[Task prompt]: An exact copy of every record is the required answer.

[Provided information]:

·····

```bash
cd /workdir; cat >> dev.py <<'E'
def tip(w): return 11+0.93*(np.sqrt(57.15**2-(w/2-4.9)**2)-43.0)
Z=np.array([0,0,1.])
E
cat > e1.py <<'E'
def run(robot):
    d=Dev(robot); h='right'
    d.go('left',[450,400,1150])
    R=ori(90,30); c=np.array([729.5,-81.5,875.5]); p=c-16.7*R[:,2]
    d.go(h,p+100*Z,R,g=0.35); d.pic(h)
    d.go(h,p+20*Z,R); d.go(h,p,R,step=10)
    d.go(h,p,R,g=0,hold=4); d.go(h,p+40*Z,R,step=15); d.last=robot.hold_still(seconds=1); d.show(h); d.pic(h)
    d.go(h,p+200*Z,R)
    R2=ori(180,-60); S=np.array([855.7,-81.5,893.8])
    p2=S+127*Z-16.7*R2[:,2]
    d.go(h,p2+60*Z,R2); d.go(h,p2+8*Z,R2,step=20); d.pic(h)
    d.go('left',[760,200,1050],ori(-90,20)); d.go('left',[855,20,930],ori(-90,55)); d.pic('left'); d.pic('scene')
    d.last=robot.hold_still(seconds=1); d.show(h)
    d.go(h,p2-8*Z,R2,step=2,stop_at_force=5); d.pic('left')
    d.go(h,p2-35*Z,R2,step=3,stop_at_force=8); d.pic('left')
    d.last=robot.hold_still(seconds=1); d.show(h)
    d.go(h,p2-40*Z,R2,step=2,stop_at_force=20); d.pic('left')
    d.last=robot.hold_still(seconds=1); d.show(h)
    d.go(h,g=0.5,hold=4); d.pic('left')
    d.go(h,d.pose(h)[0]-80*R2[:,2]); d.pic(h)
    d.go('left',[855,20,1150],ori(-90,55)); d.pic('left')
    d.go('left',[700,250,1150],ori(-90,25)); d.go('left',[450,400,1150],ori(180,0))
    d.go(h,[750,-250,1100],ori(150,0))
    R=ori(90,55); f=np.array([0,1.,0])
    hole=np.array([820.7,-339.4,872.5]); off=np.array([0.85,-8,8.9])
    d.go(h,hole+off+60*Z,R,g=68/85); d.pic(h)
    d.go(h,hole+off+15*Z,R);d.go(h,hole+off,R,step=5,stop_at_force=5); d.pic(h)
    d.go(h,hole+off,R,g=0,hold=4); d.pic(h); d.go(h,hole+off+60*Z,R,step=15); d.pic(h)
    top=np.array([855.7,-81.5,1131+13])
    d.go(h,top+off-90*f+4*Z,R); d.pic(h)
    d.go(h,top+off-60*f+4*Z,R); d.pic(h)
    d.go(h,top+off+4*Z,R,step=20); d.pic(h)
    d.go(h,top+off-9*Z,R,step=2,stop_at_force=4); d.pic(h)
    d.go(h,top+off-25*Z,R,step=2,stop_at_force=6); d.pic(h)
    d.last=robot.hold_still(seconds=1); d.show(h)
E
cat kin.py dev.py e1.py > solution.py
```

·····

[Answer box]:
```bash
cd /workdir; cat >> dev.py <<'E'
def tip(w): return 11+0.93*(np.sqrt(57.15**2-(w/2-4.9)**2)-43.0)
Z=np.array([0,0,1.])
E
cat > e1.py <<'E'
def run(robot):
    d=Dev(robot); h='right'
    d.go('left',[450,400,1150])
    R=ori(90,30); c=np.array([729.5,-81.5,875.5]); p=c-16.7*R[:,2]
    d.go(h,p+100*Z,R,g=0.35); d.pic(h)
    d.go(h,p+20*Z,R); d.go(h,p,R,step=10)
    d.go(h,p,R,g=0,hold=4); d.go(h,p+40*Z,R,step=15); d.last=robot.hold_still(seconds=1); d.show(h); d.pic(h)
    d.go(h,p+200*Z,R)
    R2=ori(180,-60); S=np.array([855.7,-81.5,893.8])
    p2=S+127*Z-16.7*R2[:,2]
    d.go(h,p2+60*Z,R2); d.go(h,p2+8*Z,R2,step=20); d.pic(h)
    d.go('left',[760,200,1050],ori(-90,20)); d.go('left',[855,20,930],ori(-90,55)); d.pic('left'); d.pic('scene')
    d.last=robot.hold_still(seconds=1); d.show(h)
    d.go(h,p2-8*Z,R2,step=2,stop_at_force=5); d.pic('left')
    d.go(h,p2-35*Z,R2,step=3,stop_at_force=8); d.pic('left')
    d.last=robot.hold_still(seconds=1); d.show(h)
    d.go(h,p2-40*Z,R2,step=2,stop_at_force=20); d.pic('left')
    d.last=robot.hold_still(seconds=1); d.show(h)
    d.go(h,g=0.5,hold=4); d.pic('left')
    d.go(h,d.pose(h)[0]-80*R2[:,2]); d.pic(h)
    d.go('left',[855,20,1150],ori(-90,55)); d.pic('left')
    d.go('left',[700,250,1150],ori(-90,25)); d.go('left',[450,400,1150],ori(180,0))
    d.go(h,[750,-250,1100],ori(150,0))
    R=ori(90,55); f=np.array([0,1.,0])
    hole=np.array([820.7,-339.4,872.5]); off=np.array([0.85,-8,8.9])
    d.go(h,hole+off+60*Z,R,g=68/85); d.pic(h)
    d.go(h,hole+off+15*Z,R);d.go(h,hole+off,R,step=5,stop_at_force=5); d.pic(h)
    d.go(h,hole+off,R,g=0,hold=4); d.pic(h); d.go(h,hole+off+60*Z,R,step=15); d.pic(h)
    top=np.array([855.7,-81.5,1131+13])
    d.go(h,top+off-90*f+4*Z,R); d.pic(h)
    d.go(h,top+off-60*f+4*Z,R); d.pic(h)
    d.go(h,top+off+4*Z,R,step=20); d.pic(h)
    d.go(h,top+off-9*Z,R,step=2,stop_at_force=4); d.pic(h)
    d.go(h,top+off-25*Z,R,step=2,stop_at_force=6); d.pic(h)
    d.last=robot.hold_still(seconds=1); d.show(h)
E
cat kin.py dev.py e1.py > solution.py
```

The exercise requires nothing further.